Пользуясь остановкой, воин перебирал оперение стрел — к счастью, когда он сверзился в ров, и лук, и тул[44] остались на седле. Огромные, с хорошую сулицу[45] стрелы были в исправности — будет чем печенежских воинов попотчевать!
— Да так, — мотнул головой Бурко. — Степняков живыми отпустил.
— Ну, ты меня каким-то уж совсем живодером полагаешь, что ли? — обиделся богатырь.
— Живодером не живодером, а раньше бы ты их просто ссек без разговоров, — сказал конь. — Не похоже на тебя. Слышь, Илья, а ты себя не похоронил ли уже? До срока? Видал я такое, Сухмана помнишь?

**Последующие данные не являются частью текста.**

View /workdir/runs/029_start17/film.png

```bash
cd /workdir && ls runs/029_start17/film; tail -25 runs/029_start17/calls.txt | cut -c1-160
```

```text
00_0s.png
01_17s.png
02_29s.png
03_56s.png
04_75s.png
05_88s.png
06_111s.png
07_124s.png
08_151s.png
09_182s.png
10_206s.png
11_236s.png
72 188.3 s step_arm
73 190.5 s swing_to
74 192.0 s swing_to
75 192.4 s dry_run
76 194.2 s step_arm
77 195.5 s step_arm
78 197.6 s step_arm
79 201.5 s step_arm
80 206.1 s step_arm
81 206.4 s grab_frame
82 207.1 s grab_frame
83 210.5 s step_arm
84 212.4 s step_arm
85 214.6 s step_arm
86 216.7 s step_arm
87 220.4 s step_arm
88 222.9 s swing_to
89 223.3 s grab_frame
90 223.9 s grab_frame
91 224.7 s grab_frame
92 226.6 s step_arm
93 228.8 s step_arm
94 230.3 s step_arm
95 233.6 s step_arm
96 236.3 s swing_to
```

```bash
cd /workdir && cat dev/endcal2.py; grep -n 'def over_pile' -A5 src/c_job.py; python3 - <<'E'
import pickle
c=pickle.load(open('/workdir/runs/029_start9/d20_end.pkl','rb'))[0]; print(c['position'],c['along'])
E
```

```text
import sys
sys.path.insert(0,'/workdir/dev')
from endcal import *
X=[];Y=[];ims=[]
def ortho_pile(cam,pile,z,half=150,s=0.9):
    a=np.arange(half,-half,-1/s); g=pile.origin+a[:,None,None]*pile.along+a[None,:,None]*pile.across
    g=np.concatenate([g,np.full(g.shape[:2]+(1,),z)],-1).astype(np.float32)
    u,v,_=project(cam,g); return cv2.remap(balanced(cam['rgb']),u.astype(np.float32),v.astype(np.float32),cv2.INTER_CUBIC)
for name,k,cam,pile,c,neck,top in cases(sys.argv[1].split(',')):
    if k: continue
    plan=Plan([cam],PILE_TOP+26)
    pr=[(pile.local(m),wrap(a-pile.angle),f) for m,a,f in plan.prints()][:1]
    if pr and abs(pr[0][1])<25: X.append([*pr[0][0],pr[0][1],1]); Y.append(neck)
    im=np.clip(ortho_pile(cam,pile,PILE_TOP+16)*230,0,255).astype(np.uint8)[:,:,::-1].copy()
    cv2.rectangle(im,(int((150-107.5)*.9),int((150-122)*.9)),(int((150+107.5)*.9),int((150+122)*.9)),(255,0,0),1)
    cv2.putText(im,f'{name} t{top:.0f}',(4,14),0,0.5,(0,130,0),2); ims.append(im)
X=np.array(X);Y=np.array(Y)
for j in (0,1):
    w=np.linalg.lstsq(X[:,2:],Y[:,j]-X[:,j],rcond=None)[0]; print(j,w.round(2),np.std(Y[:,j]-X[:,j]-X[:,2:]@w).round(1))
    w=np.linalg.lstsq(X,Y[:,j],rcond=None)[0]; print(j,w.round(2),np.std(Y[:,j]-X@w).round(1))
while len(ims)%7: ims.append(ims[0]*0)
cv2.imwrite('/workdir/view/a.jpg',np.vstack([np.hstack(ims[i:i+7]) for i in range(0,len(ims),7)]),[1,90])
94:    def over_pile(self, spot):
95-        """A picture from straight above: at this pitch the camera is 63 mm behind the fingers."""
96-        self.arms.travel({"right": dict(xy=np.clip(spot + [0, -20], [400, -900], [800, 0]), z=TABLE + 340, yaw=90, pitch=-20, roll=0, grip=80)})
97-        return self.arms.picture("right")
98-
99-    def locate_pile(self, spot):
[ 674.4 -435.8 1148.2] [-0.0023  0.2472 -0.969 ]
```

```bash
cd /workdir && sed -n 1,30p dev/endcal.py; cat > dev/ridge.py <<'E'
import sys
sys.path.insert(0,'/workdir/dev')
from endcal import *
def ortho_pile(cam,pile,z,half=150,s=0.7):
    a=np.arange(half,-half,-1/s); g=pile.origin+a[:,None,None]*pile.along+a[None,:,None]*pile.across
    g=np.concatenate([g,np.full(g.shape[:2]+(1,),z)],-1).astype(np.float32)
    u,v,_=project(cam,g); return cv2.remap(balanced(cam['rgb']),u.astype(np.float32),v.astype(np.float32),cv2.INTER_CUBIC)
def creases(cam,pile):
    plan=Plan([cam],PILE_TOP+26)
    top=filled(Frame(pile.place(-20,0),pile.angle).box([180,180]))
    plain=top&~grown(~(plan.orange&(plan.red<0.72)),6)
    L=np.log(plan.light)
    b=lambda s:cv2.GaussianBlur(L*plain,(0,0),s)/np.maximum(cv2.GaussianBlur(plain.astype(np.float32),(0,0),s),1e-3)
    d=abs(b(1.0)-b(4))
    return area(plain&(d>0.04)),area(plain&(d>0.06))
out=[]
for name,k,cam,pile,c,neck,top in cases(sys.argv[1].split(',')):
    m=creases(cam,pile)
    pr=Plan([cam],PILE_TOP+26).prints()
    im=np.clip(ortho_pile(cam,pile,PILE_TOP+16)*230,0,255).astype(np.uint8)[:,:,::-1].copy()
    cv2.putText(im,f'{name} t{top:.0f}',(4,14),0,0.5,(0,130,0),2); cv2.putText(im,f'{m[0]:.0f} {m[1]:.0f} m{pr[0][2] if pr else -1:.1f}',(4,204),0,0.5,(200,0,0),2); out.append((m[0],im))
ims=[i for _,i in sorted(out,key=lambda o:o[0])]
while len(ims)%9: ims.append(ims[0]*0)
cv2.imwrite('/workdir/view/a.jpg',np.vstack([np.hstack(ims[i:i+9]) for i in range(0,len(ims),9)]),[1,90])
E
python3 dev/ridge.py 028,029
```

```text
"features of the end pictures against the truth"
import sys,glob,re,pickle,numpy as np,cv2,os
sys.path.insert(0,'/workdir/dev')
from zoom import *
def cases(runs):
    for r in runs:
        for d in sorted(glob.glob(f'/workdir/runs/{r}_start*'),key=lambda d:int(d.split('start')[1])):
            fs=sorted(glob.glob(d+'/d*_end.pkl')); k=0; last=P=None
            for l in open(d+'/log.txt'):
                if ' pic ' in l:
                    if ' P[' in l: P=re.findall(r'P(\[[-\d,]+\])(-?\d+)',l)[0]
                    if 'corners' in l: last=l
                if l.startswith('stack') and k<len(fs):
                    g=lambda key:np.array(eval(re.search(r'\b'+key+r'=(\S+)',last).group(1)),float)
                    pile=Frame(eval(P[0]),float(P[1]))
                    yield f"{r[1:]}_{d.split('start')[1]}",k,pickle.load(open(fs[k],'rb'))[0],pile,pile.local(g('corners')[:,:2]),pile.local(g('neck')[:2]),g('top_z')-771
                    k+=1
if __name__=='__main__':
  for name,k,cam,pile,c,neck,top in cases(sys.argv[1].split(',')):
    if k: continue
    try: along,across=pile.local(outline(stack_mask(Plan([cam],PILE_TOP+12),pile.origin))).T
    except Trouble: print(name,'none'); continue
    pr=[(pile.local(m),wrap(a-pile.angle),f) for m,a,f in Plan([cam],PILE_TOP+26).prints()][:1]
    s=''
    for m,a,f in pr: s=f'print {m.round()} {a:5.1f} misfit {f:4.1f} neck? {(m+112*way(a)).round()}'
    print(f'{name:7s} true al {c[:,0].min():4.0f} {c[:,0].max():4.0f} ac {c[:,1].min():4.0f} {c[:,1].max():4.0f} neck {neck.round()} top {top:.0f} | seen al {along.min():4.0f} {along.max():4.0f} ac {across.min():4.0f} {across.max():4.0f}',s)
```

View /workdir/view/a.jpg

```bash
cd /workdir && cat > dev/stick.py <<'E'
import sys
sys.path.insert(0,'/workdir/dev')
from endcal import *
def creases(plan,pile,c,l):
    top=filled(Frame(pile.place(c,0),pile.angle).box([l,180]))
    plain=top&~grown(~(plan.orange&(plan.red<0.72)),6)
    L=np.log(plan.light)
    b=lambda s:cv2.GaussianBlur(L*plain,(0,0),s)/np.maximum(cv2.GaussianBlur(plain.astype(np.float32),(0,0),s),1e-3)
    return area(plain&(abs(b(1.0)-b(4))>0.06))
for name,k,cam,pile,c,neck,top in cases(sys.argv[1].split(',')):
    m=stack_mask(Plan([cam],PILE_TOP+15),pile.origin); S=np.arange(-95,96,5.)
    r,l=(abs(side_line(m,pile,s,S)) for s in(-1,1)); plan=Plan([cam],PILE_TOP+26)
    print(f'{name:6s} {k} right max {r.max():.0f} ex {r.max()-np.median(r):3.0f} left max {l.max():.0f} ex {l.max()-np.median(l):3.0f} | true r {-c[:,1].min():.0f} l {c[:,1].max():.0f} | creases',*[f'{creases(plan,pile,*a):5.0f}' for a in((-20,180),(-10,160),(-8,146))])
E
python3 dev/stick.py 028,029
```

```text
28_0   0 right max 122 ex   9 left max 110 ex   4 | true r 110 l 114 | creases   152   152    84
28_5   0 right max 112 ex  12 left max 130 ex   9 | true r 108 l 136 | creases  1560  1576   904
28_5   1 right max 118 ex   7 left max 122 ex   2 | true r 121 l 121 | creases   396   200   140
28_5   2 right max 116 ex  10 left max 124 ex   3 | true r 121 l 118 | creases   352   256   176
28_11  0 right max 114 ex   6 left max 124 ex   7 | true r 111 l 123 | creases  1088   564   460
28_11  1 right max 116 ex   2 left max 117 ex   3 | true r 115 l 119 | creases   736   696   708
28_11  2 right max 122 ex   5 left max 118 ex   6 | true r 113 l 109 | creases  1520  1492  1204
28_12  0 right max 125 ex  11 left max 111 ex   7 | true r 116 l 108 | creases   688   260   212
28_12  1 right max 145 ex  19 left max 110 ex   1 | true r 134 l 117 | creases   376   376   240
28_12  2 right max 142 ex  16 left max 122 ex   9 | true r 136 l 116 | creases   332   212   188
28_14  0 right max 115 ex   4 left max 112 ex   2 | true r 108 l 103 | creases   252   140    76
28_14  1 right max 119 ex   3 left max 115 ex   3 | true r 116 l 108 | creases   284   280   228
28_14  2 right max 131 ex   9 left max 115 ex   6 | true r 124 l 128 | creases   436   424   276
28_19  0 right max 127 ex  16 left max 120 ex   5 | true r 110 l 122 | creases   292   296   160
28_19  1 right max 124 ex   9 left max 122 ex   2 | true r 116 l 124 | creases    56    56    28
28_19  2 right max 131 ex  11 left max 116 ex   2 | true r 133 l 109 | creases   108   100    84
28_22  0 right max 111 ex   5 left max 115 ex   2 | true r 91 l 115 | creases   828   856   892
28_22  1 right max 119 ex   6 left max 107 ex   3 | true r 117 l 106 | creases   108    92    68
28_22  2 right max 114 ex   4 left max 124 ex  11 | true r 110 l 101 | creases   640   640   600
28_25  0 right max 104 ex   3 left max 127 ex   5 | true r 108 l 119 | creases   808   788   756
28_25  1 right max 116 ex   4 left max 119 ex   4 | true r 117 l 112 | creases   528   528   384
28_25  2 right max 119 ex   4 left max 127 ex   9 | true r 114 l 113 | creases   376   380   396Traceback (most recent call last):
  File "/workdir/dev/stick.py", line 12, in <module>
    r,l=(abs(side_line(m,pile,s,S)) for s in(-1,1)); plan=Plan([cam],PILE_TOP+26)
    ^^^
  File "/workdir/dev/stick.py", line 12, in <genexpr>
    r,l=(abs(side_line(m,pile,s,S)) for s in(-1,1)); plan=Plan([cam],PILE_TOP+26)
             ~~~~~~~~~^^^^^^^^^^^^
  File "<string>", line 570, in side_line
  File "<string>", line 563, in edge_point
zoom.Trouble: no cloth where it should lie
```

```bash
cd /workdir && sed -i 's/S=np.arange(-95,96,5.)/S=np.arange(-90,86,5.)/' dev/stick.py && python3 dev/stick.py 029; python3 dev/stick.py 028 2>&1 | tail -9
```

Илья закрыл тул и похлопал друга по шее:
— Не похоронил, Бурко, не беспокойся. Просто... — он помолчал. — Не сегодня-завтра тут все мокрехонько от крови будет, Днепр красным потечет. Так чего зря людей губить, пусть и степняков, они-то нам уже не противники. Уходят — и бог с ними. А ссечь бегущих до боя — это уже зверство.
Конь помолчал. Илья и впрямь говорил странно, не припоминалось за ним раньше такого человеколюбия. Обычно с врагами поступали просто: не успел с коня пасть и голову в пыль положить — катиться этой голове по земле кубарем, богатырский меч два раза не рубит. Война есть война, кто не сдался — убивают, этот закон знали и дружинные люди, и дружинные кони. Теперь Муромец отпустил десятерых печенегов, ладно, не перебил, но и в полон не забрал! Пусть раб по пять ногат идет, но ведь есть еще лошади, сбруя, оружие.